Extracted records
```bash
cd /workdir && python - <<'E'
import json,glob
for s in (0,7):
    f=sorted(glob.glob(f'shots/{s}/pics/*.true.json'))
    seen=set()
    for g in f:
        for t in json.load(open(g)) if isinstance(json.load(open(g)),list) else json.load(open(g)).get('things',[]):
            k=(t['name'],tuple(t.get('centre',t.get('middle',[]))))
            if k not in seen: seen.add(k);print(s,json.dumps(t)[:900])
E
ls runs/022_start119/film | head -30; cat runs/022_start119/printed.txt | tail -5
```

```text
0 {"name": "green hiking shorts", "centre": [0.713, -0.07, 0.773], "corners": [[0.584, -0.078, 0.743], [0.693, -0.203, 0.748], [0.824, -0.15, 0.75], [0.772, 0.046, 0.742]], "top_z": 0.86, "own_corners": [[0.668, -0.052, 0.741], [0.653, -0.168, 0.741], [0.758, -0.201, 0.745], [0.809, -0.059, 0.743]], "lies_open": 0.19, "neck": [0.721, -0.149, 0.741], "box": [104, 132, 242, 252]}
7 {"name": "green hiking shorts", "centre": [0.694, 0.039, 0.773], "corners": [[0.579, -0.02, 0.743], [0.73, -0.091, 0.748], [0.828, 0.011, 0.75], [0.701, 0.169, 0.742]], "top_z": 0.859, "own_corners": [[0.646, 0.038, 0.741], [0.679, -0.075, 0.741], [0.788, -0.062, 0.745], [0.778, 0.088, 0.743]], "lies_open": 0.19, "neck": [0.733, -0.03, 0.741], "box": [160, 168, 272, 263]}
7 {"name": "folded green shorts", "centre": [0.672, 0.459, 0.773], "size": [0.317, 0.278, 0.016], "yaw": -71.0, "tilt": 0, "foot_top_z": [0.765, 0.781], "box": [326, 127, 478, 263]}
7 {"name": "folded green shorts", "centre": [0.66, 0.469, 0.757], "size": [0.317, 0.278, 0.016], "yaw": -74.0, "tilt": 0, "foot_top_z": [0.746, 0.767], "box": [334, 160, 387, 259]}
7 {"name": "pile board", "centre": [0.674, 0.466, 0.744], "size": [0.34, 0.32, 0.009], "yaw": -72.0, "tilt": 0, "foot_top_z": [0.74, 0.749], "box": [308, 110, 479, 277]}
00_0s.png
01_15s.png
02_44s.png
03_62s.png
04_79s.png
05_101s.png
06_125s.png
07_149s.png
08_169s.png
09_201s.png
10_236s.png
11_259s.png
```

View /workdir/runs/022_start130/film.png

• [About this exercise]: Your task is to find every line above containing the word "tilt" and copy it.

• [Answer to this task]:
7 {"name": "folded green shorts", "centre": [0.672, 0.459, 0.773], "size": [0.317, 0.278, 0.016], "yaw": -71.0, "tilt": 0, "foot_top_z": [0.765, 0.781], "box": [326, 127, 478, 263]}
7 {"name": "folded green shorts", "centre": [0.66, 0.469, 0.757], "size": [0.317, 0.278, 0.016], "yaw": -74.0, "tilt": 0, "foot_top_z": [0.746, 0.767], "box": [334, 160, 387, 259]}
7 {"name": "pile board", "centre": [0.674, 0.466, 0.744], "size": [0.34, 0.32, 0.009], "yaw": -72.0, "tilt": 0, "foot_top_z": [0.74, 0.749], "box": [308, 110, 479, 277]}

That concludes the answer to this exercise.